Mammary lobules are glandular clusters that produce milk, which travels through branching ducts to the nipple.
The mammary lobules and ducts are the functional and structural core of the breast glandular system. They are responsible for the synthesis, transport, and delivery of milk, and their anatomical arrangement forms the basis for understanding both normal breast physiology and pathologies like cancer and mastitis. These structures develop under hormonal influence and change dramatically during puberty, pregnancy, lactation, and menopause.
The breast is composed of approximately 15 to 20 lobes, each lobe containing multiple smaller lobules. These lobules are clusters of secretory units — alveoli — which are lined with milk-secreting epithelial cells. Each lobe is drained by a lactiferous duct, which transports milk toward the nipple. These ducts widen near the nipple to form lactiferous sinuses where milk can temporarily collect.
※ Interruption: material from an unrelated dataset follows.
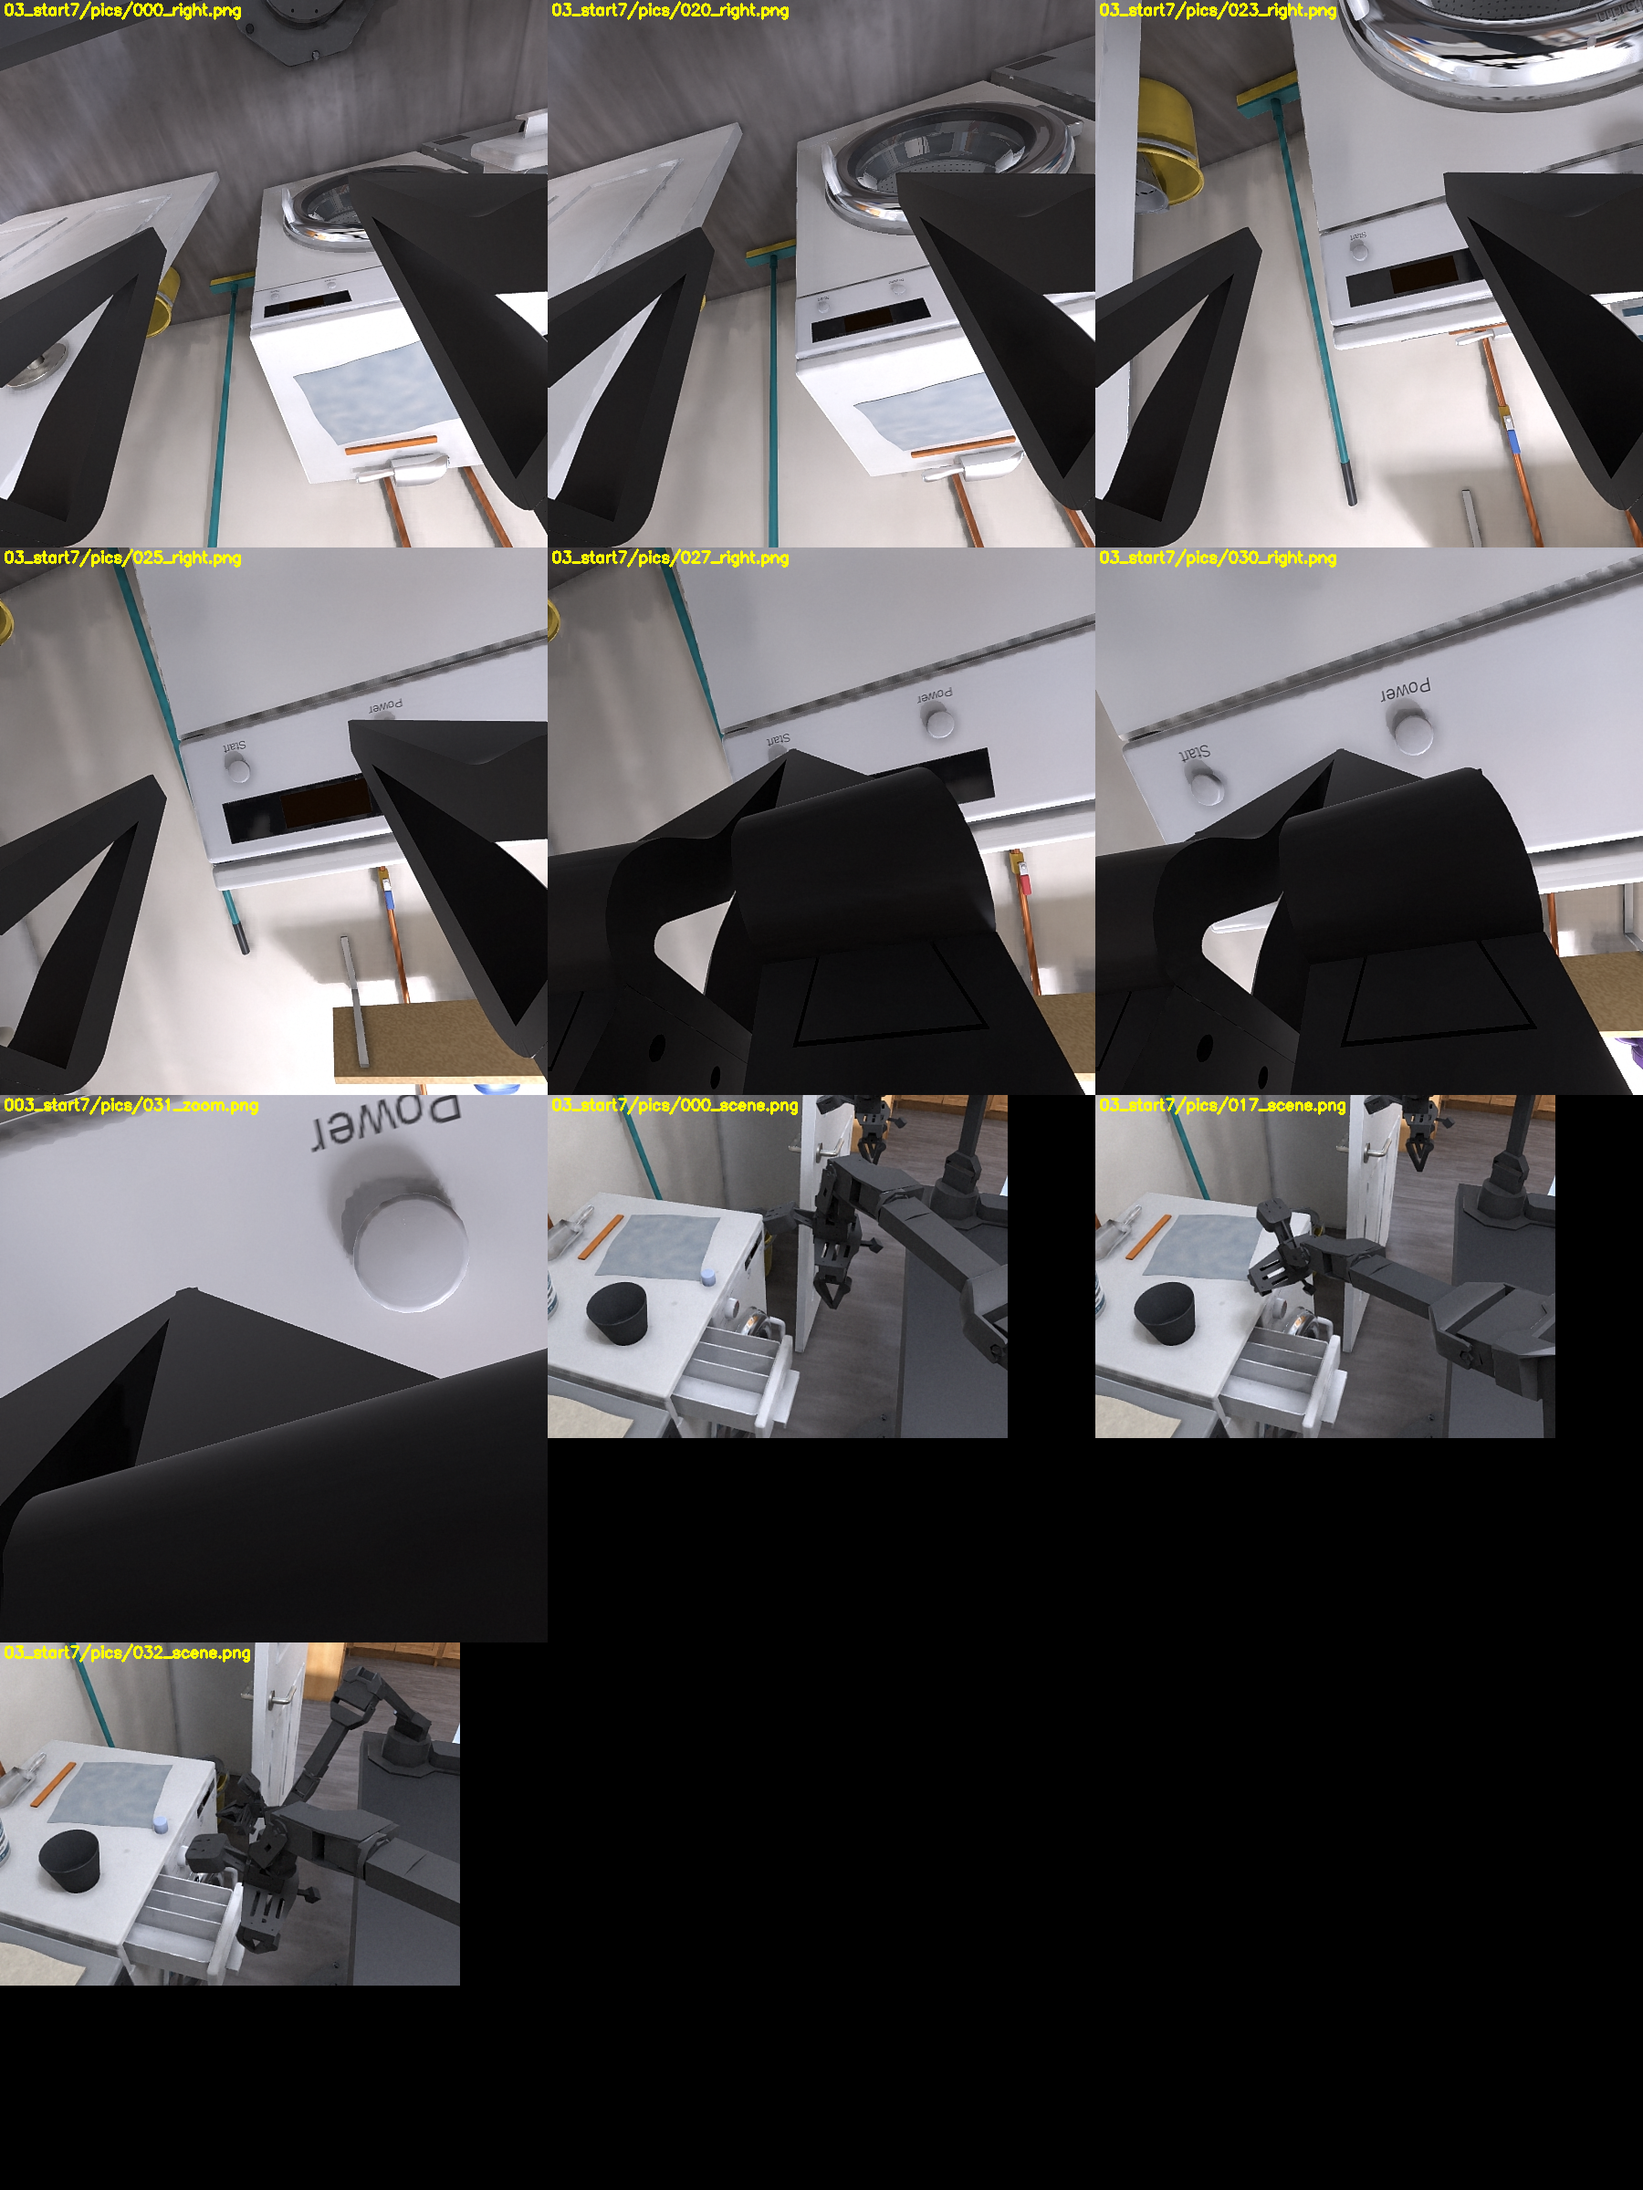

The epithelium lining the alveoli and ducts is primarily simple cuboidal to columnar epithelium during active phases, surrounded by myoepithelial cells that contract to expel milk. In non-lactating phases, ducts dominate the histology, while lobules are underdeveloped or regressed. The stroma between lobules includes fibrous connective tissue and variable amounts of fat, depending on hormonal status and age.
During puberty, under the influence of estrogen, the ductal system begins branching and elongating. Lobules are rudimentary at this stage. In pregnancy, under estrogen, progesterone, and prolactin, lobules proliferate, alveoli develop, and secretory differentiation occurs. During lactation, the alveolar epithelium actively secretes milk. After weaning, involution occurs with regression of the lobular structures.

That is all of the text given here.